Former IndyCar driver building 100% of NASCAR Cup chassis’ for 2022

Former IndyCar driver Ronnie Johncox’s Technique Inc. – headquartered in Jackson, Michigan – will build the chassis for every single NASCAR Cup Series car that hits the track in 2022 and beyond.

The chassis is the frame or “skeleton” of the car, which includes a steel roll cage with various bars to protect drivers in crashes,  Johncox explained

To save money, many pieces of the car won’t be built by race teams. Instead, NASCAR picked vendors to build the components, and then the teams put them together.

Technique is charging $28,000 for each chassis with everything included. Many teams pay twice as much to build a chassis right now, Johncox said.

“Each team can buy seven chassis’ per driver for the season.

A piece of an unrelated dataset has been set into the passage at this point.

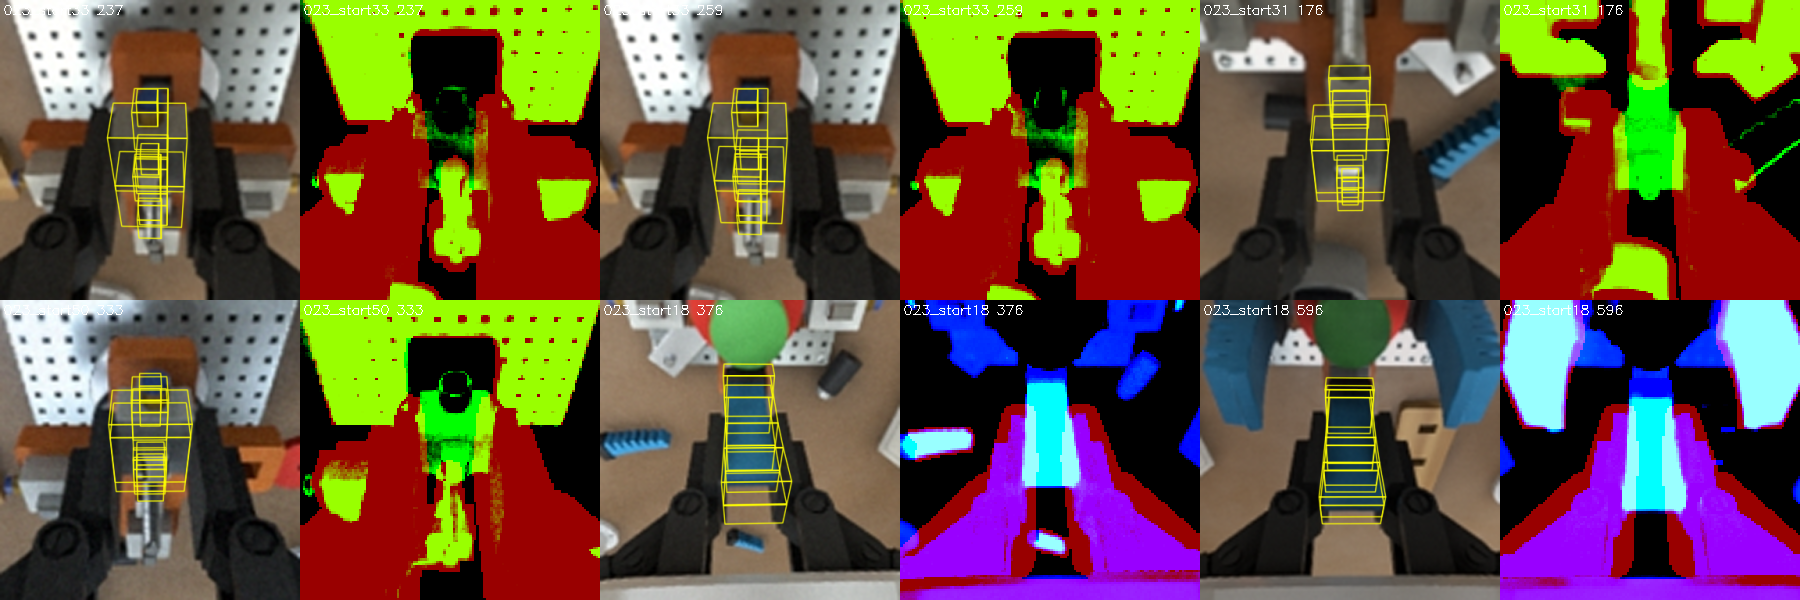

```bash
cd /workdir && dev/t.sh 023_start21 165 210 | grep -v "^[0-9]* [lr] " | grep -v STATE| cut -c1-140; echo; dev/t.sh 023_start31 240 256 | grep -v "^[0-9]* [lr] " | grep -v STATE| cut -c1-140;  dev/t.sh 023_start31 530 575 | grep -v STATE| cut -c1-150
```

When they crash, the teams pay Technique to either fix or replace them.

They will all be the same – unlike the current setup, where the teams pay to design a different chassis for each track type.

The Next Gen car rumbles down pit road in between practice runs. Photo by Alejandro Alvarez | NASCAR Digital

“Innovation is so fast-paced in NASCAR that teams re-engineer their frames multiple times each year to gain a fraction of a second to keep up with the competition,” said John Probst, senior vice president of racing innovation with NASCAR.

“There will still be opportunity for engineers to prove their value – tweaking setups, body positioning, gear settings, tire pressure and more to find speed.

“They all get the same block of wood at the beginning with the same wheels and the same pegs,” Johncox said. “(The question is), what do they do to refine that piece to get the best performing vehicle that they can?”